There are still unpredictable, painful days that require hospital visits. Hymes said he only goes to the hospital as a last resort, when he can no longer control his pain at home.

There are also stigmas that many patients contend with. Sickle cell patients are often stigmatized as being drug-seeking, which Hymes said is frustrating.

Hymes and family

“I can’t wait to be able to give back and repay the people who’ve poured into my life: my parents and grandparents, the doctors and nurses — everyone, really,” Hymes said.

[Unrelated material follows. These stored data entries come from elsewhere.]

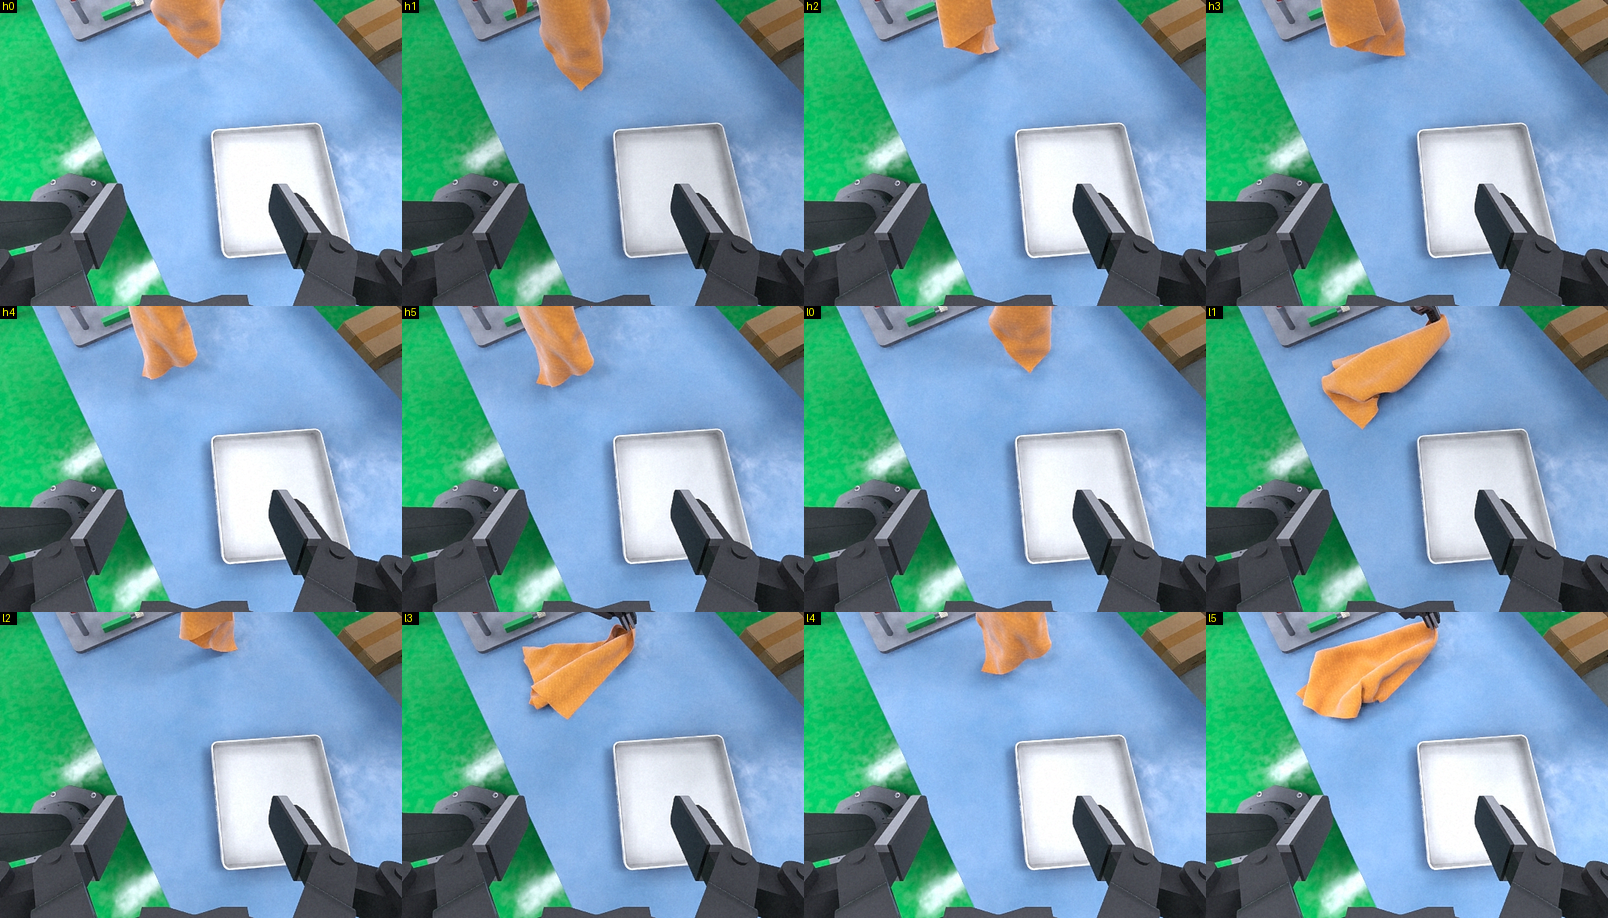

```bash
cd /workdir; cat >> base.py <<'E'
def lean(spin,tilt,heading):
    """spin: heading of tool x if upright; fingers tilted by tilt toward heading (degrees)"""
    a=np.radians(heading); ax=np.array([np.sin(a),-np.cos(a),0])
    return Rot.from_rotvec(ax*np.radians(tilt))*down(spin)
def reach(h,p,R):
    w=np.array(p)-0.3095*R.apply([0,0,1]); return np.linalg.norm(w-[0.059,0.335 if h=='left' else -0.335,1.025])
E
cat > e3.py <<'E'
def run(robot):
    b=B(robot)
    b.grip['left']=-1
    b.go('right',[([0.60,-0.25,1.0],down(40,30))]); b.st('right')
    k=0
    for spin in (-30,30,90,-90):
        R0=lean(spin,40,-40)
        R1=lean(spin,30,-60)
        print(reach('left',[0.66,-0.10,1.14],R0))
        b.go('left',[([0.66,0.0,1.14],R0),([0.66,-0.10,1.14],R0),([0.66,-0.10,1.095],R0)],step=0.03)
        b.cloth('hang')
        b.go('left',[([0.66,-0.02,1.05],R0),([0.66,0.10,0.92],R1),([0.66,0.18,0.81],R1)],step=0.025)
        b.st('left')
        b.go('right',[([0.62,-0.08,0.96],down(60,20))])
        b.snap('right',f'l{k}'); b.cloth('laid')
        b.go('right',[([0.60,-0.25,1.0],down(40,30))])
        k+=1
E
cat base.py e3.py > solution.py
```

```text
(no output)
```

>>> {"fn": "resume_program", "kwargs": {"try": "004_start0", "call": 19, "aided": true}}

“It’s unpredictable; we can’t control when we get sick or when we have pain,” Hymes said. “So, needing to get pain medicine and fluids — if we didn’t have to be there, a lot of us wouldn’t be there. Being looked at like, we’re just there for pain medicine. Of course we’re there for pain medicine, because when you’re in pain the only thing you want to be is out of pain.”

Hymes said keeping a positive outlook has helped him get through the hard times.

“You feel like you’re getting ahead or making forward progress, it seems like those moments are when you have a sickle cell crisis or something that pushes you back,” Hymes said. “After stuff like that happens, it’s important for me to keep a positive mindset so I don’t get stuck in a rut.”

In his free time, Hymes said he enjoys going to zoos and aquariums, which is something he’s making the most of during his time in Colorado. Once his treatment there is complete, he’s looking ahead to starting medical school and using his knowledge to help others.

“I can’t wait to be able to give back and repay the people who’ve poured into my life: my parents and grandparents, the doctors and nurses — everyone, really,” Hymes said. “I’d just like to show how much I appreciate everyone. I’m not sure exactly how, but I look forward to that the most.”